TL;DR
- Tech industry layoffs in 2025 have already surpassed 22,000 jobs, with February alone accounting for over 16,000.
- Microsoft, Intel, Indeed + Glassdoor, and Rivian are among companies making deep workforce cuts.
- Layoffs are linked to AI restructuring, automation adoption, and strategic realignments across global tech firms.
- Web3, e-commerce, and smart device divisions also face downsizing as market focus shifts.
- Monthly updates show a consistent pattern of headcount reductions despite continued AI investment.
Tech Layoff Trends: A Continued Wave in 2025
The tech sector’s restructuring wave is carrying over from 2024, which witnessed over 150,000 job losses across 549 companies. In 2025, over 22,000 tech workers have already been laid off, most severely in February, when 16,234 positions were eliminated.
This ongoing trend reflects how companies are accelerating investment in AI and automation, often at the cost of human capital. As innovation increases, so does the human toll of digital transformation.
Latest Layoffs: July 2025
Here are the significant July 2025 layoffs:
- Intel: Now planning to lay off 2,400 employees in Oregon, five times its earlier projection. This includes a 20% workforce cut, initially disclosed as 500.
- Indeed + Glassdoor: Will lay off 1,300 employees as part of a restructuring strategy focused on AI integration. Most of the roles impacted are U.S.-based.
- Eigen Labs: Cut 29 employees, or 25% of its staff, following the June launch of EigenCloud. Recently raised $70M in tokens from a16z Crypto.
- Microsoft: Eliminating 9,000 positions, under 4% of its global workforce. This follows 6,500+ cuts in May and 300 in June.
- ByteDance: Laying off 65 employees from its Bellevue, WA office, primarily affecting the TikTok Shop division.
Notable June 2025 Layoffs
June layoffs continued across a wide range of sub-sectors:
- TomTom: Cut 300 jobs (10%) amid a pivot to AI navigation support.
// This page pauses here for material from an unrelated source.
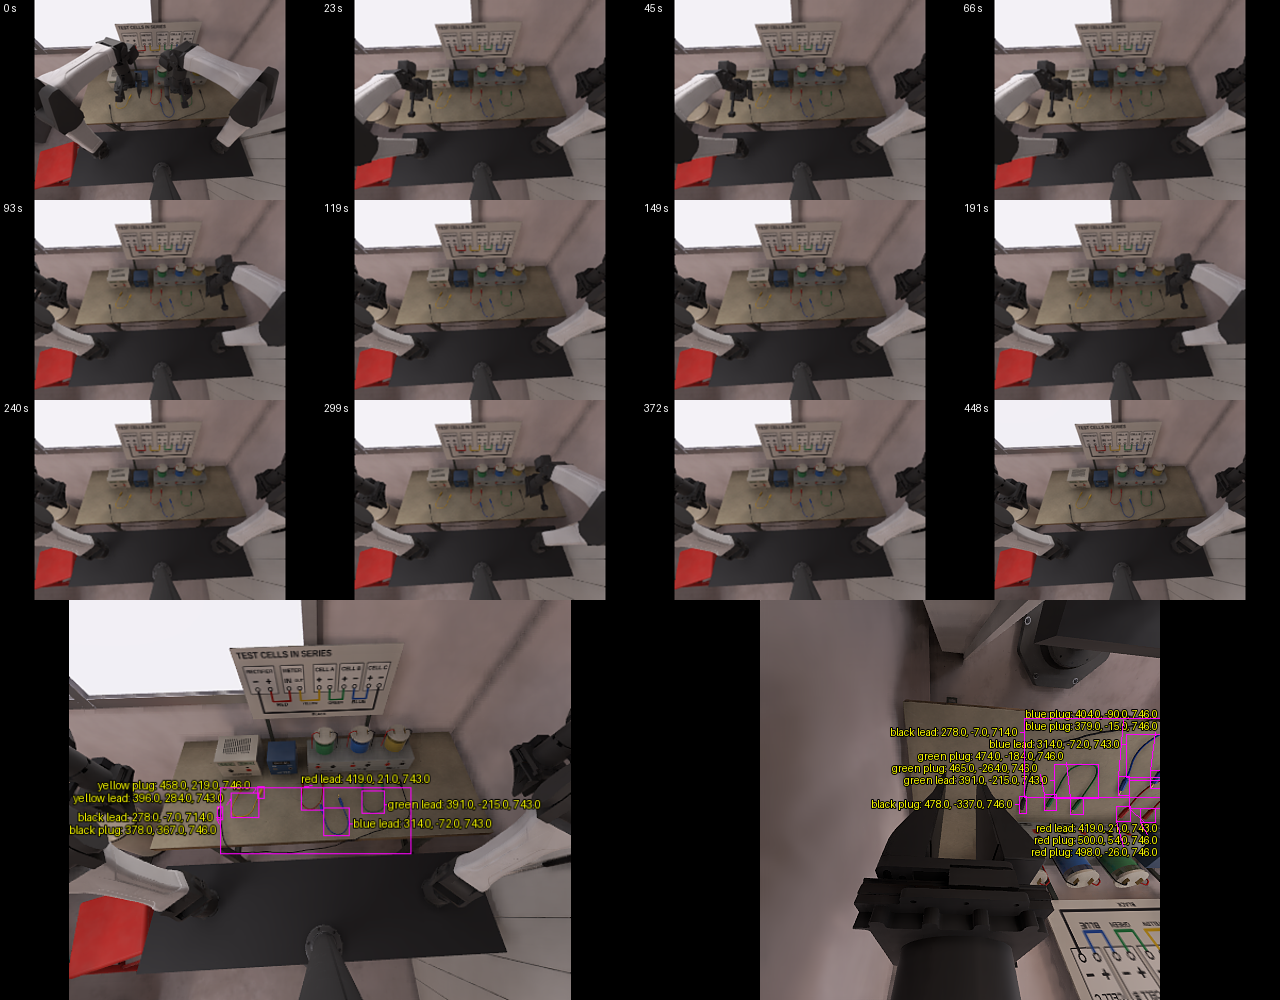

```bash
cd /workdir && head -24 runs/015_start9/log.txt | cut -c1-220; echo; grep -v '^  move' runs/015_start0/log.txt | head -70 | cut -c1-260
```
- Rivian: Slashed 140 roles (1%), primarily in manufacturing, even as it partners with Google.
- Bumble: Cut 240 jobs (30%) to reallocate funds toward new tech products, projecting $40M in annual savings.
- Klue: Let go of 85 staff (40%), mainly from its AI business intelligence platform team.
- Google: Cut 25% of its smart TV team, impacting Google TV and Android TV, with reallocation toward AI initiatives.
- Intel (Foundry division): Will eliminate 15–20% of its workforce, confirming plans to exit its automotive business.
- Playtika: Axed 90 roles, split between Israel and Poland, continuing its downsizing from earlier in the year.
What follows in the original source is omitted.